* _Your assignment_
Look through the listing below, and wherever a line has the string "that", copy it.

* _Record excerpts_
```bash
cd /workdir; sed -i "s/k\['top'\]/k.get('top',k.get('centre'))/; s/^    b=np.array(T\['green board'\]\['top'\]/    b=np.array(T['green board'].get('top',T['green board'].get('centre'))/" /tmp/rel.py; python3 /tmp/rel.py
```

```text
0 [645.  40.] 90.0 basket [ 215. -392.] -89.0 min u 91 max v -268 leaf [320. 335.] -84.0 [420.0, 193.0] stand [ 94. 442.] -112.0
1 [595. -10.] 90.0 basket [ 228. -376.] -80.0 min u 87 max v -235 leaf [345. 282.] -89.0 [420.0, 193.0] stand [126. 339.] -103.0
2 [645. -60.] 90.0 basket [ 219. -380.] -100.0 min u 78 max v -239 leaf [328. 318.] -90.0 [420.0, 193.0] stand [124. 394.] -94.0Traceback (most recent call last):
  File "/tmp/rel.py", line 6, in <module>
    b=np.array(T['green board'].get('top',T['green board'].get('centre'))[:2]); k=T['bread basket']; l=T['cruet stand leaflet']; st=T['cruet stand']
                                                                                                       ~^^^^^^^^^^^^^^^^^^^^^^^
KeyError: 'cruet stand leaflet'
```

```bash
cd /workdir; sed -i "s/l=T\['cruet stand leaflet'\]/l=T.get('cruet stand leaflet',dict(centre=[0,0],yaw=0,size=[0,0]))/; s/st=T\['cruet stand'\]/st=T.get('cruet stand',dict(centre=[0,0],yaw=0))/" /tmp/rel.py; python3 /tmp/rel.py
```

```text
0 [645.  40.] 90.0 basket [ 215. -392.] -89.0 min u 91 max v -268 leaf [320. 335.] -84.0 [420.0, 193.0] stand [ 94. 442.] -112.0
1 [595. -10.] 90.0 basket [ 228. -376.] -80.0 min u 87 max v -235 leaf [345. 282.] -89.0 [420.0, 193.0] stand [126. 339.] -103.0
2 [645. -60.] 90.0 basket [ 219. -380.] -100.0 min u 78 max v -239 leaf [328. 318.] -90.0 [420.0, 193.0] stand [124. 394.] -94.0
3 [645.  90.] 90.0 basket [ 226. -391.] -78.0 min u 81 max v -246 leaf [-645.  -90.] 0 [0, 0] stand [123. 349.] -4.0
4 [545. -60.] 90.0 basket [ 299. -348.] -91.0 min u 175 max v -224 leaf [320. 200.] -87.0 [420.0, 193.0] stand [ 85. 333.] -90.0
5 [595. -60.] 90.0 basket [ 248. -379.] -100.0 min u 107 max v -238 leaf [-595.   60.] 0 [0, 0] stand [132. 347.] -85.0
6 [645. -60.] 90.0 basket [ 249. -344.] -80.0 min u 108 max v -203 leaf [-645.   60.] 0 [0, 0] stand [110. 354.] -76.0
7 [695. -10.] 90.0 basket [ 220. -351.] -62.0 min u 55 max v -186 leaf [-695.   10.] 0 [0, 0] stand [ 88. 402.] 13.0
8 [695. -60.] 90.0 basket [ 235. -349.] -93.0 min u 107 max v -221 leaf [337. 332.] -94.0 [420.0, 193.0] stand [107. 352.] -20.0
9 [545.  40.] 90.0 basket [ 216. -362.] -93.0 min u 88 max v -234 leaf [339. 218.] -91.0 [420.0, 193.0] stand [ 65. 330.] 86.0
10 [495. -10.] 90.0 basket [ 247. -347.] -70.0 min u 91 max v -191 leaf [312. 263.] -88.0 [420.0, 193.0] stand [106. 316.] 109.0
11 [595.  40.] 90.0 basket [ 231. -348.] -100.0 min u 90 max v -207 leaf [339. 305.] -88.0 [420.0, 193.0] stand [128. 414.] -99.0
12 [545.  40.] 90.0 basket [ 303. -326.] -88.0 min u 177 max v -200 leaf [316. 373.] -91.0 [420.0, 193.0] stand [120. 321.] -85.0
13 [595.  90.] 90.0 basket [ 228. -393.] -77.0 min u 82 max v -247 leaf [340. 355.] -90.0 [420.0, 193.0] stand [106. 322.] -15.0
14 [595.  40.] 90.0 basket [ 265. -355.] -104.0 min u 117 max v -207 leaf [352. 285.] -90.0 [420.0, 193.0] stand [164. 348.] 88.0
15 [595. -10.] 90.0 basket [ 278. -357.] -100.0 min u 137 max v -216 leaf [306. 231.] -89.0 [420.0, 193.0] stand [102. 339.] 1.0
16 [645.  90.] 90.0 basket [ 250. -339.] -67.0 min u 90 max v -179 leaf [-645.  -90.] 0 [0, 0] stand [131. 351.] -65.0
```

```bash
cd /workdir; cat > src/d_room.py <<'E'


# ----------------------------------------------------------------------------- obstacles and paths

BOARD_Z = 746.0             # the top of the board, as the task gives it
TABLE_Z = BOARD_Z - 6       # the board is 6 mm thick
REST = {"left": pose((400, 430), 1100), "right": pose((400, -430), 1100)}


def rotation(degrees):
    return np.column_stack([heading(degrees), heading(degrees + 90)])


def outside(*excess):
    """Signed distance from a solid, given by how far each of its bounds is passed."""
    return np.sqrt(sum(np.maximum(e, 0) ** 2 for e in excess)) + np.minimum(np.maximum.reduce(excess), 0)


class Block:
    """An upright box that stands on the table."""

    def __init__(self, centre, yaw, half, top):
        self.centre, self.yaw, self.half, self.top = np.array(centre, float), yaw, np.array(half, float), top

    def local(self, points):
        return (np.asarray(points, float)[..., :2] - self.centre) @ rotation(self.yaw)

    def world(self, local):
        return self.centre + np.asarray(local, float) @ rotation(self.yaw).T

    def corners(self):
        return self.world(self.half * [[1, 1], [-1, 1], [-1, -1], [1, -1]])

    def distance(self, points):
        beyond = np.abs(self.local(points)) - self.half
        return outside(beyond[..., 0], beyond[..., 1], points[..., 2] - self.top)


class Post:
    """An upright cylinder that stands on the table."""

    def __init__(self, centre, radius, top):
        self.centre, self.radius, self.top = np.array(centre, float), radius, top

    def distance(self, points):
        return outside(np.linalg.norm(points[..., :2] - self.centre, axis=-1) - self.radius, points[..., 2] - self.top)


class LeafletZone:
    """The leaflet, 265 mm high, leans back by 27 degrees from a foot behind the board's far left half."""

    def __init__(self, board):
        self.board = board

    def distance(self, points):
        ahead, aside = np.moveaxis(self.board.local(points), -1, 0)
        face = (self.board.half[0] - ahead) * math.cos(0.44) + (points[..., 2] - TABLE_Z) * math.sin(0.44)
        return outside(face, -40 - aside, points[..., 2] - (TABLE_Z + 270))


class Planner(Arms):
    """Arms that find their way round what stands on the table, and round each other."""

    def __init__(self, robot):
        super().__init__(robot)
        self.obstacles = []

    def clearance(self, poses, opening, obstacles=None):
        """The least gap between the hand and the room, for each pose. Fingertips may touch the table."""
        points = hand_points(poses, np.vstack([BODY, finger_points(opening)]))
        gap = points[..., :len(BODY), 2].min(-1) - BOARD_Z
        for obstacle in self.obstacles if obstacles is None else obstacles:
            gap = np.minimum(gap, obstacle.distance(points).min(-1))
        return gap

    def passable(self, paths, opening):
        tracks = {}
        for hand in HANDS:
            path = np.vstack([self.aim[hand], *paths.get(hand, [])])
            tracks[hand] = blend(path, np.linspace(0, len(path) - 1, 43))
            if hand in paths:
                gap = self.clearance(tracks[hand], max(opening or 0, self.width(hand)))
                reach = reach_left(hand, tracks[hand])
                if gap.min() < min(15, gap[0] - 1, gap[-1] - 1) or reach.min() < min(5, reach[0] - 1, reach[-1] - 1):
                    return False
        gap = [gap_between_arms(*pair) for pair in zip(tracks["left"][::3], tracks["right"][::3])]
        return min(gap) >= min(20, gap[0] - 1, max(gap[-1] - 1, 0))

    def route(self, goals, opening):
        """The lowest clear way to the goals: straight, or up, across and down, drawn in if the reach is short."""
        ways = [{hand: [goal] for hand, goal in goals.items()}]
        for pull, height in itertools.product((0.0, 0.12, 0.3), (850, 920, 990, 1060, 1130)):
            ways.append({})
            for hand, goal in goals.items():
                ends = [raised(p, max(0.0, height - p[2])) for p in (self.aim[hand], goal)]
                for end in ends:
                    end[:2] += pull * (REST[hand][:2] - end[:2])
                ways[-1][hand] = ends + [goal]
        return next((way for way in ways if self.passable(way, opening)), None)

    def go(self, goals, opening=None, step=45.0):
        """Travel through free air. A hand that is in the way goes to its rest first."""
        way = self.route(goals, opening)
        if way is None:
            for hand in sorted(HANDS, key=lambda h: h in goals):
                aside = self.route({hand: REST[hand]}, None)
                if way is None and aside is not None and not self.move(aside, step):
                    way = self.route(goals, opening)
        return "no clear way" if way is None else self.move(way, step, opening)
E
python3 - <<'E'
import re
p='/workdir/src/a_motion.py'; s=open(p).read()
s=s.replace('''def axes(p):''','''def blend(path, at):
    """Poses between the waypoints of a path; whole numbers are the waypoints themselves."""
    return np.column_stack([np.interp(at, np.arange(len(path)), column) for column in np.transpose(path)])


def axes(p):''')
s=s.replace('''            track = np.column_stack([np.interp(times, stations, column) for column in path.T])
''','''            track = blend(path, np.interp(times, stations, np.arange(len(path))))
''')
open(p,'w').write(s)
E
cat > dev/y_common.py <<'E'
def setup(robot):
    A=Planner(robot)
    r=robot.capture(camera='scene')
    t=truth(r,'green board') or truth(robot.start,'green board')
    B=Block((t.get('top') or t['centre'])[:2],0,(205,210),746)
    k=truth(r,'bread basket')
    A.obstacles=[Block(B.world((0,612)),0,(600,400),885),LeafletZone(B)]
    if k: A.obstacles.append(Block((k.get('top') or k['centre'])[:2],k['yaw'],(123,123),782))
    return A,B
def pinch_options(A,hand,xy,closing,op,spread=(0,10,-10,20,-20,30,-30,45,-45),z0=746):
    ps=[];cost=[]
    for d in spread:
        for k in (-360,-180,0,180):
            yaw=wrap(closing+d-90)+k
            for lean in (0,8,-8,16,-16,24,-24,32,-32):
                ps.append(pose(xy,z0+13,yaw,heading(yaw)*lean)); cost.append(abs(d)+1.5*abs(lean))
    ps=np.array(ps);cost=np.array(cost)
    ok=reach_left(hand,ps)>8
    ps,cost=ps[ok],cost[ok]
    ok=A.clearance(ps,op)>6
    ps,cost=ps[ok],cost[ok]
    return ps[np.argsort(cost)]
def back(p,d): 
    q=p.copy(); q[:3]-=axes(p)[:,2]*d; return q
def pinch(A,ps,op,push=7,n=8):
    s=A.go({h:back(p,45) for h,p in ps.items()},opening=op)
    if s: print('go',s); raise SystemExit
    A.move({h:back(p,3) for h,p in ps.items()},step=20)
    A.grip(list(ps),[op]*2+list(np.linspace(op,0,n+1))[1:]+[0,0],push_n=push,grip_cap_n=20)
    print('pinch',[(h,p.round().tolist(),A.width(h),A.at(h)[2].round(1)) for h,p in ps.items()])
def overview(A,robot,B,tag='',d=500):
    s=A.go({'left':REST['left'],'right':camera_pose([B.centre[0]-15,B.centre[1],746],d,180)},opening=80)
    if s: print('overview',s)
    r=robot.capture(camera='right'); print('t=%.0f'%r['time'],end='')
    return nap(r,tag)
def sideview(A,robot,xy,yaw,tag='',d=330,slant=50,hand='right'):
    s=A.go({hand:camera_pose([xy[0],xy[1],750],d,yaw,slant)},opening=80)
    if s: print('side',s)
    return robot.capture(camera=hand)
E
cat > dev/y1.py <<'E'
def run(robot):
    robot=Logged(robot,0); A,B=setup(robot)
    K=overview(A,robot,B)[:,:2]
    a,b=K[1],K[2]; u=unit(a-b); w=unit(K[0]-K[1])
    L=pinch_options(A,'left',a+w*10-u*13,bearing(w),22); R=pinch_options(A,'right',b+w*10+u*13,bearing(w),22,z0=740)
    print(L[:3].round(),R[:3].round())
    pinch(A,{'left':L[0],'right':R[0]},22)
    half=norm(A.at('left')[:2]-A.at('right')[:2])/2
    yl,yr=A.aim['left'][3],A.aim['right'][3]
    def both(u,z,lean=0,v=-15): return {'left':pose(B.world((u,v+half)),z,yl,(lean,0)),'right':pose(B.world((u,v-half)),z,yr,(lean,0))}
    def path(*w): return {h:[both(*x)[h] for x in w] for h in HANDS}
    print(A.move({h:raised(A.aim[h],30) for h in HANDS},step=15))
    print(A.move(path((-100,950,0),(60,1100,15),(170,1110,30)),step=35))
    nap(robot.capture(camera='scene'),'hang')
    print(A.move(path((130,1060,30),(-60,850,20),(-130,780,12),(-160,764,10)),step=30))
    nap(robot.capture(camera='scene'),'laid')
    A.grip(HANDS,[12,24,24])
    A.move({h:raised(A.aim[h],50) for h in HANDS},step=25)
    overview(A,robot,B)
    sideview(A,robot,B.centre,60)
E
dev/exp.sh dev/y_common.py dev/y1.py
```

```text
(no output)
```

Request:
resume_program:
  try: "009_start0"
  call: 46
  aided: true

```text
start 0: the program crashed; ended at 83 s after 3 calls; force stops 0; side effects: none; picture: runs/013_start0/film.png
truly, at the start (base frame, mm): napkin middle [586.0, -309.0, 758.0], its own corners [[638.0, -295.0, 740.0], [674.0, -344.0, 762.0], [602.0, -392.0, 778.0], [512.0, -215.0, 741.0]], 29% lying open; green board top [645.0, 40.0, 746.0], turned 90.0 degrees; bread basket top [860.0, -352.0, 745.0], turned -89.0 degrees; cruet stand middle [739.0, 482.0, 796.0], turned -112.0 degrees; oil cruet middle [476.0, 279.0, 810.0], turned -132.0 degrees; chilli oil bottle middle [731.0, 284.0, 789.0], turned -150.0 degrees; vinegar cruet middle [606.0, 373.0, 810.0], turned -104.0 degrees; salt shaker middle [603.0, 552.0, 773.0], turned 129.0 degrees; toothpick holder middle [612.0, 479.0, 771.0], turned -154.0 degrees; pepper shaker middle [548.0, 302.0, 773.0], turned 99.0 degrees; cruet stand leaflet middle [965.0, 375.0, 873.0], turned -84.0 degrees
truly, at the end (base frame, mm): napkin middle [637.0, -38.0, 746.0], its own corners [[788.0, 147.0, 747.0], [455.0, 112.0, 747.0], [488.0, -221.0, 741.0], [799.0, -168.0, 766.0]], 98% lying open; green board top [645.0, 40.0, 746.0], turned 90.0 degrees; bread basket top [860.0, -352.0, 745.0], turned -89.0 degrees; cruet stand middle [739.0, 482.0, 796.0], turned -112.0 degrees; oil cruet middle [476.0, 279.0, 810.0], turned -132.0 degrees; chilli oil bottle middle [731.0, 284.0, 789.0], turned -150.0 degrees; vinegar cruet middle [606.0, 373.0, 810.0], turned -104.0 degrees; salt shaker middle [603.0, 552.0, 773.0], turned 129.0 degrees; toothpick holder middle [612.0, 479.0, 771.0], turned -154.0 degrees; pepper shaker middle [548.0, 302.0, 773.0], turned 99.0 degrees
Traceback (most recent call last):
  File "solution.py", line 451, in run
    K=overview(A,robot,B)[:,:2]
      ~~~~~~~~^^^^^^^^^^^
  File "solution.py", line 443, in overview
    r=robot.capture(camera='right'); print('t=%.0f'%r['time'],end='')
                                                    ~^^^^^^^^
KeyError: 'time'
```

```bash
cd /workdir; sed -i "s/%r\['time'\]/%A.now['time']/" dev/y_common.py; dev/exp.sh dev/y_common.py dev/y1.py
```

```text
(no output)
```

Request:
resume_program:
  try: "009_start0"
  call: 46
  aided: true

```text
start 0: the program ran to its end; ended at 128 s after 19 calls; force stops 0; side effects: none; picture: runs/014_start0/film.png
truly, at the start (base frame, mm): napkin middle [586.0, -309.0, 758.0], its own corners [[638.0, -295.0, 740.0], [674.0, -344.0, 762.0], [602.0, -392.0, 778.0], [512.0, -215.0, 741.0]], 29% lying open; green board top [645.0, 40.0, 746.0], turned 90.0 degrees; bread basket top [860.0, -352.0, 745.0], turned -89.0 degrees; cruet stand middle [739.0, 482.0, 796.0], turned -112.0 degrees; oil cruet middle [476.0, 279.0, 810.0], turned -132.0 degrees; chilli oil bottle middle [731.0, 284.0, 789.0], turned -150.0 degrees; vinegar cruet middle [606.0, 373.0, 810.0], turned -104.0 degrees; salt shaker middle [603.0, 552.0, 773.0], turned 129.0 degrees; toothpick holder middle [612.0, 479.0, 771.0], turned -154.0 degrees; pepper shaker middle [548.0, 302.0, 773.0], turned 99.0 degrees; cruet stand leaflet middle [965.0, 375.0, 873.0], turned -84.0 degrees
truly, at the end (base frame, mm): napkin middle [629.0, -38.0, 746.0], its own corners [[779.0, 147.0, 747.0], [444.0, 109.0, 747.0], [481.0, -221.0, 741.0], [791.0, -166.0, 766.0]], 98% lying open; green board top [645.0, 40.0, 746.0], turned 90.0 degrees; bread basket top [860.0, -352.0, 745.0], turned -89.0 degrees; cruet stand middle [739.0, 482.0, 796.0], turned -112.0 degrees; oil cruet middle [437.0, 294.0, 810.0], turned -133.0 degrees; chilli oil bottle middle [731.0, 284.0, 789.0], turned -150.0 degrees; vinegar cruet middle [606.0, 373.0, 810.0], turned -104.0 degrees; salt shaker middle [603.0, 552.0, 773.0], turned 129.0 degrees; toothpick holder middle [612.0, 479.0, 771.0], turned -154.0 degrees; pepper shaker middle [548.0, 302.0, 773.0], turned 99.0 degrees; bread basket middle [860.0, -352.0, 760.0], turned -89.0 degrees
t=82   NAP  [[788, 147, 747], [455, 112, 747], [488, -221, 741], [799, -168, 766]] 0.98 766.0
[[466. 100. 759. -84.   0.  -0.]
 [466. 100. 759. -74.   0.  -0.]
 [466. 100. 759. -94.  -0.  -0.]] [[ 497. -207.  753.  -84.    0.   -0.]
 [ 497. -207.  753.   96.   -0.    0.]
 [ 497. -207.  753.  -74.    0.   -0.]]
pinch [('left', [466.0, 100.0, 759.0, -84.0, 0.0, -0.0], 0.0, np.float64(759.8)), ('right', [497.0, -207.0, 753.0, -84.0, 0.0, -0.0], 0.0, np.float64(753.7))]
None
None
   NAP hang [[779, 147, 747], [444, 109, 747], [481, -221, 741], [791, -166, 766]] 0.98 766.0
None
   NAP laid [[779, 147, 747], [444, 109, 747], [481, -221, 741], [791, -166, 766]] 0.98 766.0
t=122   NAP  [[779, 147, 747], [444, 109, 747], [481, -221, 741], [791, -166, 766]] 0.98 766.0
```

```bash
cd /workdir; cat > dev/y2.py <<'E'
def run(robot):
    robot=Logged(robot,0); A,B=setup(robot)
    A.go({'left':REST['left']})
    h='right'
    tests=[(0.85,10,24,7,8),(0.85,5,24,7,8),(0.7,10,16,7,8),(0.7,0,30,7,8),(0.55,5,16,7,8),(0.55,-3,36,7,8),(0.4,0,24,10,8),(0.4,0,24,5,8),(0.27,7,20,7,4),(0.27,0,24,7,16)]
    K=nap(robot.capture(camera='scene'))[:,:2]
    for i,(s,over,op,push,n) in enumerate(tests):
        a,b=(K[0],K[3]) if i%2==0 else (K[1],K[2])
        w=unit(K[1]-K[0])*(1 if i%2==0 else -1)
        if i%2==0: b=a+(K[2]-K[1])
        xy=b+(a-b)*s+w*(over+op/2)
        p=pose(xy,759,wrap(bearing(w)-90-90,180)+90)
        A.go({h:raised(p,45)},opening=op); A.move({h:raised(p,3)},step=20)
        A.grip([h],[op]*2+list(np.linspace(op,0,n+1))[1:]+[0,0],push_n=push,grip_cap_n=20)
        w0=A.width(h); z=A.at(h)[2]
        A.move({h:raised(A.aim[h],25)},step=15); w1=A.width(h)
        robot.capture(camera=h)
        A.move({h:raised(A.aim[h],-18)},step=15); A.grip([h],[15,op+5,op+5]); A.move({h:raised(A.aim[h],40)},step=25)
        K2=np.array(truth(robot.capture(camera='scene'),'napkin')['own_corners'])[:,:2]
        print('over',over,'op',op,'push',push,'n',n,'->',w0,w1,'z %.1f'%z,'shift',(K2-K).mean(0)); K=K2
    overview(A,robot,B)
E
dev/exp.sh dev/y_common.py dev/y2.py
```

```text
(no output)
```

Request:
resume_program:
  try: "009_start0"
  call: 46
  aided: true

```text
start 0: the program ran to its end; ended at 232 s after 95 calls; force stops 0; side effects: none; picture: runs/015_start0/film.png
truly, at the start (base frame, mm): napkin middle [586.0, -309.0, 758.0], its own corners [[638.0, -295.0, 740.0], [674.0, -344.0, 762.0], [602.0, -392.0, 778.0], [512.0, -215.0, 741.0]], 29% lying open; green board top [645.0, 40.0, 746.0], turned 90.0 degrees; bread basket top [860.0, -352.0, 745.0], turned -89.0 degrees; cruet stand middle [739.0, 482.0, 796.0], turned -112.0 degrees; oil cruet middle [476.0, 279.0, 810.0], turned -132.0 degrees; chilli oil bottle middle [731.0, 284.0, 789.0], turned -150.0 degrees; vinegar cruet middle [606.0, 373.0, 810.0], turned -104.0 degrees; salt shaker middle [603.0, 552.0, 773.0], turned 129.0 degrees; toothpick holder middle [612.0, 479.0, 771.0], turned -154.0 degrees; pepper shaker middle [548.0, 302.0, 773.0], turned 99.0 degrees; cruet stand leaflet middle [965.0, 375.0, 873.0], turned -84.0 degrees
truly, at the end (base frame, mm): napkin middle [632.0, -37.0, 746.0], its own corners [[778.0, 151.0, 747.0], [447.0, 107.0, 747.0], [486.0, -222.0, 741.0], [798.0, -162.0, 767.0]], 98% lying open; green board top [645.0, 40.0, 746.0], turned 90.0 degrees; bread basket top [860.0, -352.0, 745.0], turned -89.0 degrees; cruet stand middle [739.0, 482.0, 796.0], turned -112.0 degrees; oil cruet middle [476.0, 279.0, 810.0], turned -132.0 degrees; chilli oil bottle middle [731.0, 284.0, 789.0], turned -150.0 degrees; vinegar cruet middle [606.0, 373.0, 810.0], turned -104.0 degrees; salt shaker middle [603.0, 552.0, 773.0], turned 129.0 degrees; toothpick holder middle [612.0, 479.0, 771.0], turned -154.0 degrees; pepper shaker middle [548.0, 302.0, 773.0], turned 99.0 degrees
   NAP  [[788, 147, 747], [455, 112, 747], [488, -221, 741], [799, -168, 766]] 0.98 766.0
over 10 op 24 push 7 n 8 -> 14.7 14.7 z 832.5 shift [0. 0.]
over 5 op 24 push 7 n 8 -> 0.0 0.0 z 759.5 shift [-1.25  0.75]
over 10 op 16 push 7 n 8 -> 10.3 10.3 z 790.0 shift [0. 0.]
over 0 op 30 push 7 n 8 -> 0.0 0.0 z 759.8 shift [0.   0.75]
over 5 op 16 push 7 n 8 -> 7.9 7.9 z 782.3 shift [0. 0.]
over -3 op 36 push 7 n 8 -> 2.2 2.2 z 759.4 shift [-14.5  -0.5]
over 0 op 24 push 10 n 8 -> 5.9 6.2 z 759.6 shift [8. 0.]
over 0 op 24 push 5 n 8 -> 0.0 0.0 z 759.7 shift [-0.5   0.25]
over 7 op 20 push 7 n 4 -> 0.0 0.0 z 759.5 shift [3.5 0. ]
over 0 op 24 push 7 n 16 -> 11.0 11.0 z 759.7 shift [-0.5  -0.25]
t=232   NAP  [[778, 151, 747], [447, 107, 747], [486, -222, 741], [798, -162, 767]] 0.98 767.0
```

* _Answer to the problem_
    """An upright box that stands on the table."""
    """An upright cylinder that stands on the table."""
    """Arms that find their way round what stands on the table, and round each other."""
        """Travel through free air. A hand that is in the way goes to its rest first."""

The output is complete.